The connecting link between the Old Testament and the New and everlasting covenant is the Passover - The sacrifice of a one year old unblemished male lamb and the affixing of its blood to the doorposts of the houses of the Jews and the eating of its flesh, as a prelude for the freedom from slavery in Egypt via the Exodus.

This is the meaning of the passion and death of the Son of God, Jesus the Christ, the Lamb of God, as a price for the forgiveness of man’s sins. Jesus hence rose from the dead on the third day and ascended into heaven where he intercedes for each one of us “Through his stripes we were healed.”

This time of Lent is penitential – a time to walk with Christ in the dessert for forty days, a time to reevaluate our lives and to look deeply into ourselves to again find the ways to become all His, for there is no happiness, no life, nothing of lasting value away from and outside of God. Through the sacraments of Christ in His church we find strength for the age old struggle between good and evil, the struggle between the earthly and the heavenly.

This is why we should let ourselves be transformed by the transfiguration of Christ on the mountain. In the Gospel, we see the apprehensive Jesus ascending Mt. Tabor with His three closest disciples to pray. This was in anticipation of His ascending Mt. Calvary. They were joined by Moses representing the old law and Elijah the prophets. They came in glory “to speak of His Exodus that he was going to accomplish in Jerusalem”.

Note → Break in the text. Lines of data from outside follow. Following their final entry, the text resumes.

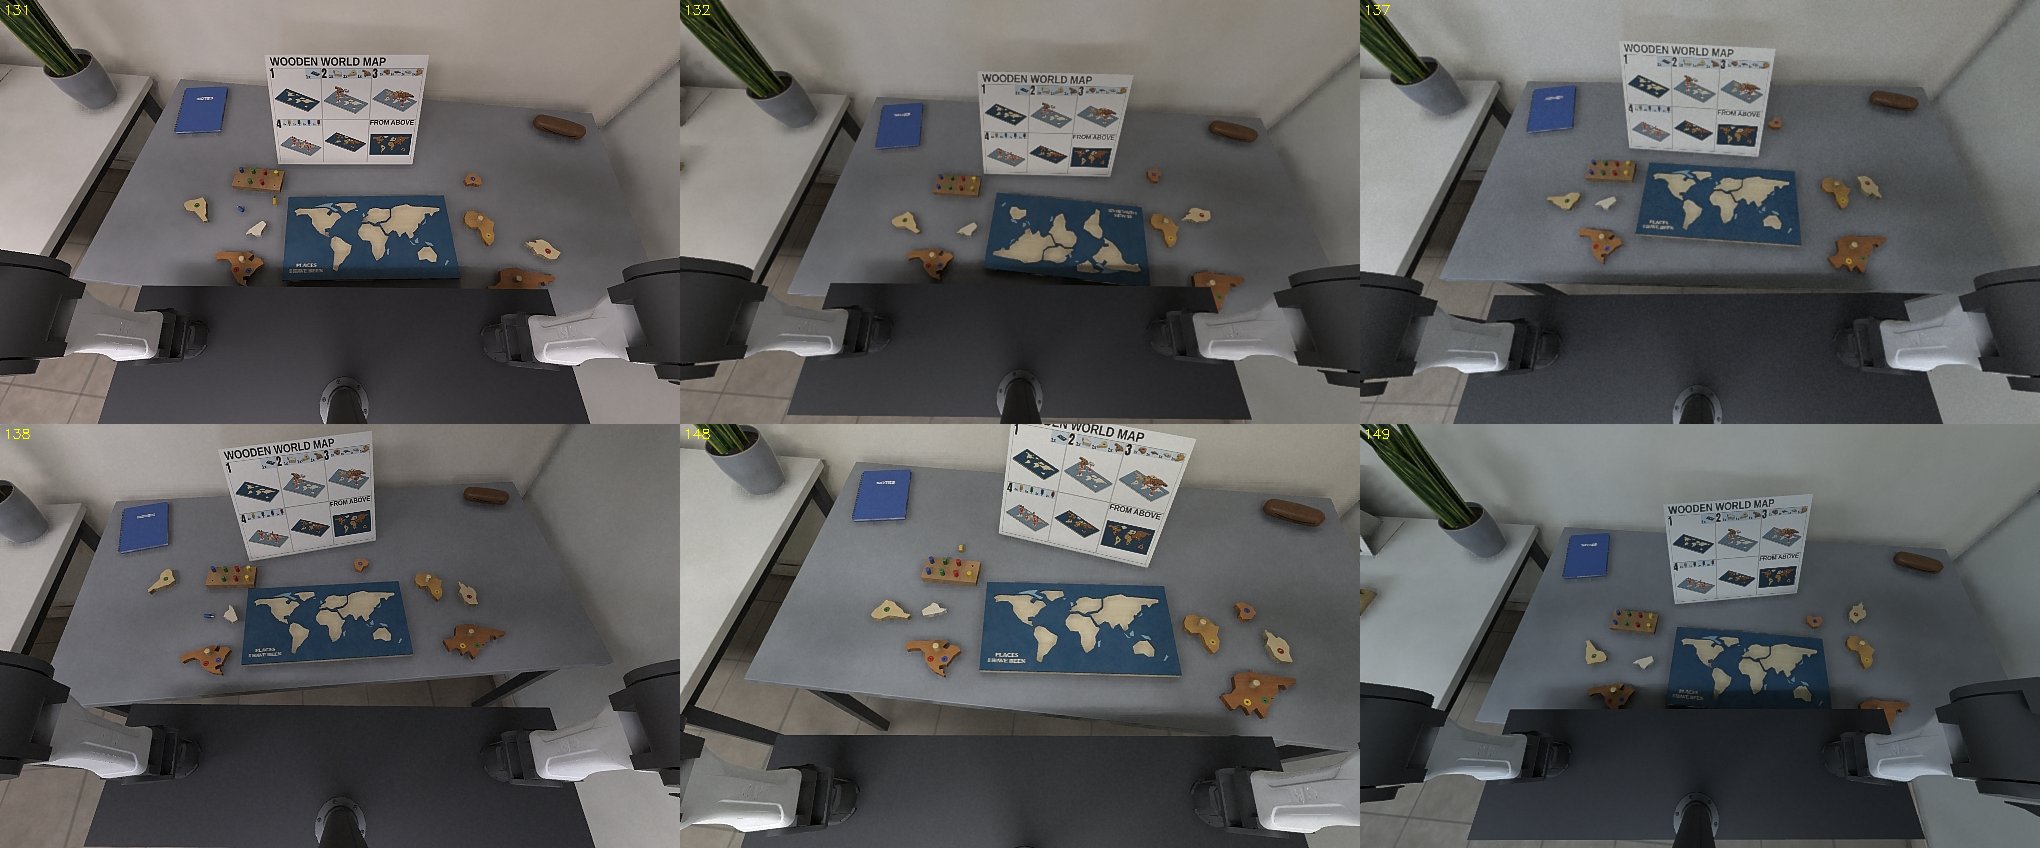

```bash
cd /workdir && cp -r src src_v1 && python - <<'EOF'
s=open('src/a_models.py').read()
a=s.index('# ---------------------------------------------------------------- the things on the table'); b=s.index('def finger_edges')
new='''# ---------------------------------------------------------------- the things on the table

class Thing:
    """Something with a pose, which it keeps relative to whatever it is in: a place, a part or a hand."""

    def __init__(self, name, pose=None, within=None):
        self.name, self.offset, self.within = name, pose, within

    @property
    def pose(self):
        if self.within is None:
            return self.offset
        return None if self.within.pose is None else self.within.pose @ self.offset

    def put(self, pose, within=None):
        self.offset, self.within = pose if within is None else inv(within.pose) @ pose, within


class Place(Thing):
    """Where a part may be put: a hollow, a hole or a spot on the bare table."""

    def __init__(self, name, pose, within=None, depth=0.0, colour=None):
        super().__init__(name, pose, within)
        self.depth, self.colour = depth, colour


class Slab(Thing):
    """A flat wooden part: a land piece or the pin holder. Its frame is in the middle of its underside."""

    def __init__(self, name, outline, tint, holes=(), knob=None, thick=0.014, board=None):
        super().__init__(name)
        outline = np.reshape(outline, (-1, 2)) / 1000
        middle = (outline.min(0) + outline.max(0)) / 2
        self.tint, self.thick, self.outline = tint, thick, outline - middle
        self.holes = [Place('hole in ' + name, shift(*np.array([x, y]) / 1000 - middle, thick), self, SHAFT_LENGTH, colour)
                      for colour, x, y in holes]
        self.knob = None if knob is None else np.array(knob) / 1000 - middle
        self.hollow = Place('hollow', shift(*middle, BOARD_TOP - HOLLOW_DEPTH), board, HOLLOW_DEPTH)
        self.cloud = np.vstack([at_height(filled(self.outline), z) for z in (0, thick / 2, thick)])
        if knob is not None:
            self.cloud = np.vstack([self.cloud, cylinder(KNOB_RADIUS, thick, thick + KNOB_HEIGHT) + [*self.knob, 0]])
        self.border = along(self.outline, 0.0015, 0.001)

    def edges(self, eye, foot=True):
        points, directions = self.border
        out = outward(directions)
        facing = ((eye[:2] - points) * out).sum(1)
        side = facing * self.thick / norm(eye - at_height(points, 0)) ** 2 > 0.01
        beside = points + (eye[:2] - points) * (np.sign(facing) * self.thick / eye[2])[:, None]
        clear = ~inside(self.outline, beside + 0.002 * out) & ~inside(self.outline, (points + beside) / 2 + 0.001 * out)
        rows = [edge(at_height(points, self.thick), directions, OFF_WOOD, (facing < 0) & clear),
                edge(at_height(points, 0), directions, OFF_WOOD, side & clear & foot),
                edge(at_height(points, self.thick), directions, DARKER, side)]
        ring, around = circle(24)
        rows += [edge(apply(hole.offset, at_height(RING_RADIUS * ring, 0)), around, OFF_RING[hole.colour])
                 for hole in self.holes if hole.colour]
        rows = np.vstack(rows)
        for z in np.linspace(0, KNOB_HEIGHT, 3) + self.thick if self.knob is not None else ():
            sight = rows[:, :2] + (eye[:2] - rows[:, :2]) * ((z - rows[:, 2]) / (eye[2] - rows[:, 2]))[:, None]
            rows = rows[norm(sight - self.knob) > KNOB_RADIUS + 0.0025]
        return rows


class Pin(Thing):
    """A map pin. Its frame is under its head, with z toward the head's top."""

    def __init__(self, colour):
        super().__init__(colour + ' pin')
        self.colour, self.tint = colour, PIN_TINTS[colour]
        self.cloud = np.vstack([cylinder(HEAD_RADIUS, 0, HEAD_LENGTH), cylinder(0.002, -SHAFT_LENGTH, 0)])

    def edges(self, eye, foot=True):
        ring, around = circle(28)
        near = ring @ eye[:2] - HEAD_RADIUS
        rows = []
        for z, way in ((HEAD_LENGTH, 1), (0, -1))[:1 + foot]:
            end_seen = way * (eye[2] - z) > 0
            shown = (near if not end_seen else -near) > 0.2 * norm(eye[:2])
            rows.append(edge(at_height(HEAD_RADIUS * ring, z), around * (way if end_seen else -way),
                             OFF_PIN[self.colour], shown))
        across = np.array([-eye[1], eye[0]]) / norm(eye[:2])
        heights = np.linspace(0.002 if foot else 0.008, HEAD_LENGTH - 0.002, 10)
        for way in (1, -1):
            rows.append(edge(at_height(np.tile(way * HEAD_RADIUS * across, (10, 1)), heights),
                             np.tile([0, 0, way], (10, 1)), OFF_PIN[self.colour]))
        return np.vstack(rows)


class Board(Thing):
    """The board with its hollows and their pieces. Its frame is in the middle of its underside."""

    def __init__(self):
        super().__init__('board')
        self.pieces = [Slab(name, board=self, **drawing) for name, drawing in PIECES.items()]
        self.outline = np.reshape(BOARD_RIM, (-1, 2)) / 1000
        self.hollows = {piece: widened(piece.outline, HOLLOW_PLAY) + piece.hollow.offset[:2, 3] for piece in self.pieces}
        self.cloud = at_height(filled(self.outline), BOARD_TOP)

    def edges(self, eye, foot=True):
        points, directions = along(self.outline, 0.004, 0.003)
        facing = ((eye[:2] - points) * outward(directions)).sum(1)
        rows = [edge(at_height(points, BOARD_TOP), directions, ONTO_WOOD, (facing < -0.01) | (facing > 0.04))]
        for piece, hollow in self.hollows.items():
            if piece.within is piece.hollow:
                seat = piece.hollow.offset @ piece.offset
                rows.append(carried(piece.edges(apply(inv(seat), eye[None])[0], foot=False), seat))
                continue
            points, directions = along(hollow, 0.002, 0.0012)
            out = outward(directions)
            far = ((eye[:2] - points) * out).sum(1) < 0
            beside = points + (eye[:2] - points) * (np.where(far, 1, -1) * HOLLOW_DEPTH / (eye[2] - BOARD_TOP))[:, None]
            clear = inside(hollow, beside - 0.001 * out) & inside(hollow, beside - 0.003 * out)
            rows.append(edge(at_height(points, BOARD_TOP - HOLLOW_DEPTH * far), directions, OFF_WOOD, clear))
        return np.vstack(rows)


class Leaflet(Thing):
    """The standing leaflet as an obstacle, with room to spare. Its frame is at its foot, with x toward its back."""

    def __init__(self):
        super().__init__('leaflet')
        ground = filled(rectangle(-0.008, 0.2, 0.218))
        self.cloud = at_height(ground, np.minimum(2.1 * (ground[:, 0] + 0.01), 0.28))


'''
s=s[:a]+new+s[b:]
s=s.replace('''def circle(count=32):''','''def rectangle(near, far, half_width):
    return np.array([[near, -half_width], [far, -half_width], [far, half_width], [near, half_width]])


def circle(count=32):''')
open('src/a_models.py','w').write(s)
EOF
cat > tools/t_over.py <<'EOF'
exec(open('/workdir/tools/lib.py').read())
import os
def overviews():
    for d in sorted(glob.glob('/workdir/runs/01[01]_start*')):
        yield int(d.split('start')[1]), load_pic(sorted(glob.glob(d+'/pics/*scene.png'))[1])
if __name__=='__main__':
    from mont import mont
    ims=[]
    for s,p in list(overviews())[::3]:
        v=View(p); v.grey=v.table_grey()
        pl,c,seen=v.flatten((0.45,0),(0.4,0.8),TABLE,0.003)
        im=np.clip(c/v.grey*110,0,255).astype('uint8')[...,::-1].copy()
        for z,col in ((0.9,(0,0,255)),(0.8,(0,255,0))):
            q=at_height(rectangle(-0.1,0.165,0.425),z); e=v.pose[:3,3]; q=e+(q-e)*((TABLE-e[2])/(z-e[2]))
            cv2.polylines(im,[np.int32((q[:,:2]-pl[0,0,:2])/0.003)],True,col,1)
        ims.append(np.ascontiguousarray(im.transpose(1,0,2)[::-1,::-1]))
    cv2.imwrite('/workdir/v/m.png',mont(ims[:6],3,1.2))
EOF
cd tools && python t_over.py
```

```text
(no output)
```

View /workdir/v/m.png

They were covered by the cloud from whence a voice was heard, the voice of God the Father saying, “This is my Beloved Son, listen to Him.”

What does this mean for me, you may be asking yourself, for you are a child of God and an heir to the kingdom of heaven?

In this age of dissent and secular ideas that confuse our view of the Catholic Church. That propose that one religion, whether it be Christian or some other, is as good as another. You must be confirmed in the knowledge that the Catholic Church is that founded by our Savior Jesus Christ to bring men and women of every age to the fullness of truth and through the living of that truth which is Christ finally to eternal life.

These days of Lent can be grace filled for each of us. We should take the invitation of God to look inside ourselves and to mend that which has become worn or torn. In the coat we wear everyday often time a tear will appear in a sleeve and if we continue to wear it like that, the tear will get worse. Someone who knows how to repair it will take the coat and turn the sleeve inside out and mend the sleeve from the inside. It is the same with our spiritual lives. We are temples of the Holy Spirit wherein dwells the Trinity who alone can mend our souls.

There is no happiness, no life, nothing of lasting value away from and outside of God. Listen to Him.